Я рассказал, он нахмурился и, постучав по гипсу руки, заметил:
– Боже мой, чего им еще-то надо? Рвиан уехала, ты решил остаться в школе. Чего решать?
– Ну, наверное, они совещаются, стоит ли оставлять меня здесь или нет.
Друг мой выругался довольно замысловато и громко, а затем сказал:
– Не стоит ли отправиться сегодня к «Всаднику»? Несколько кружек эля Лиама могут смыть грусть с твоего лица.
Я и не знал, что столь мрачно выгляжу. Впрочем, ни эля, ни дружеской компании мне не хотелось, как не хотелось и оставаться в совершенном одиночестве. Но пойти в город я права не имел.
Я ответил:
– Не могу, мне приказано оставаться здесь.
В тот момент школа казалась для меня тюрьмой.
Клетон оскалил зубы:
– Даже с твоей ногой не так уж трудно взобраться на стену.
Это звучало как искушение. Я пребывал в смятении, разрываемый желанием побыть одному и разделить компанию моего мужественного приятеля. Почти уже согласился, но тут подумал о цене, которую мне придется заплатить за свое непослушание.
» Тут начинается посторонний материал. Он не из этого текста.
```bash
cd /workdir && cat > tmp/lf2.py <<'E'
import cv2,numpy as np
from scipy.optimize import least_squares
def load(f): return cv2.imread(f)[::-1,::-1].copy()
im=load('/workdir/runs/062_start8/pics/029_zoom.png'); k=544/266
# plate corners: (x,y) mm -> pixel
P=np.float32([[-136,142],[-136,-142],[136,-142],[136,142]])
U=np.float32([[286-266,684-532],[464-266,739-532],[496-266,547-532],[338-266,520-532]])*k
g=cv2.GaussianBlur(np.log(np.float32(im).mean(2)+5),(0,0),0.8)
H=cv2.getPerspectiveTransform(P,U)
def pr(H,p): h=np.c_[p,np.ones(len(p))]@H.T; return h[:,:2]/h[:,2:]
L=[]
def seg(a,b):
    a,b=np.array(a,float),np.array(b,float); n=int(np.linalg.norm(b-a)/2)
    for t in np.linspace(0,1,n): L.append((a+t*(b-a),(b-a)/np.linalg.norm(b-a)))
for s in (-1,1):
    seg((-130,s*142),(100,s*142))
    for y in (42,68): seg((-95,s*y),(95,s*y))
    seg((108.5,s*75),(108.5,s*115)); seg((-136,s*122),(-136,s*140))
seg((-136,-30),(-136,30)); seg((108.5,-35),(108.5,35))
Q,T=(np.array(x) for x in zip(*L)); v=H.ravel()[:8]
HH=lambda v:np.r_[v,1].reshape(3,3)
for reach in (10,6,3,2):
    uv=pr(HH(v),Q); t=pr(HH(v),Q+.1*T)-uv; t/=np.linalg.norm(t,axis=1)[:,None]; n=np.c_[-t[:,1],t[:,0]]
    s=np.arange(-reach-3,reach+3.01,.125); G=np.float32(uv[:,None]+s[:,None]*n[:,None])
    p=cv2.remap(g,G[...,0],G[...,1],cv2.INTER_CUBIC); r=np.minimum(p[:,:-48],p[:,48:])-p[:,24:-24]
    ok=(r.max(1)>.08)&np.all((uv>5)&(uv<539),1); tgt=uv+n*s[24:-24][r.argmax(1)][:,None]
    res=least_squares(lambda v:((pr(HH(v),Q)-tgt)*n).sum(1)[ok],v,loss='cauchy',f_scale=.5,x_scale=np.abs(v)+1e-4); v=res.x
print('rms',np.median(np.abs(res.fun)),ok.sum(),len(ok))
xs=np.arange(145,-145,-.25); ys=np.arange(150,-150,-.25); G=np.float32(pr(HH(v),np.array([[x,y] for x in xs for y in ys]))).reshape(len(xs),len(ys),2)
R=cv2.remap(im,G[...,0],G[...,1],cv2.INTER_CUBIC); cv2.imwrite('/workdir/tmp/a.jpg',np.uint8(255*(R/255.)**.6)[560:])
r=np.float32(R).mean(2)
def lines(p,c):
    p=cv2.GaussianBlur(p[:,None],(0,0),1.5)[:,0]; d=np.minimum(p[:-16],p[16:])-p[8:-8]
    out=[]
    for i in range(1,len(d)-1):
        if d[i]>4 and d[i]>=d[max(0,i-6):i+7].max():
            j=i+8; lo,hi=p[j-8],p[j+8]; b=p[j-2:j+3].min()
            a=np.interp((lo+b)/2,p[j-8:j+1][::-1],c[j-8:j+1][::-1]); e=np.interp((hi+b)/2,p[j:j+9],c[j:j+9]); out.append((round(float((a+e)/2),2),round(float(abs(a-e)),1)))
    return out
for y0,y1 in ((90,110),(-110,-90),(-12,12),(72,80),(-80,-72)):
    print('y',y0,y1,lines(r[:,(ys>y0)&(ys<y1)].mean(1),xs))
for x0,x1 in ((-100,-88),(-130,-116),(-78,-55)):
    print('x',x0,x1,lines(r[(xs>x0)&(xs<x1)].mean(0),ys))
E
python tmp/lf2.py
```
Сомнений в том, что на сей раз меня выгонят, у меня не существовало.
Я покачал головой и сказал:
– Нет, боюсь, что нет.
– Боже мой, – сказал он в ответ. – Ты столько времени никуда не выходил, а визит к «Всаднику», несомненно, развеет твои печали. А еще лучше завернуть к Аллии. Тейс интересуется тобой, знаешь ли.
– У меня нет никакого желания видеть Тейс. Не стану я рисковать своим будущим. Мало мне того, что со мной уже случилось, а?
Клетон вскинул руку в театральном жесте.
– Прости меня, – произнес мой друг. – Я совершенно не подумал об этом.
Я буркнул в ответ что-то неопределенное. Я знал, что он всего лишь ищет способ развеселить меня, и почувствовал себя виноватым за то, что злюсь. Однако ощущение это лишь только подливало масла в огонь. Остаток времени мы провели в полной тишине, оба, к огромному удивлению нашего учителя, погруженные в свои занятия.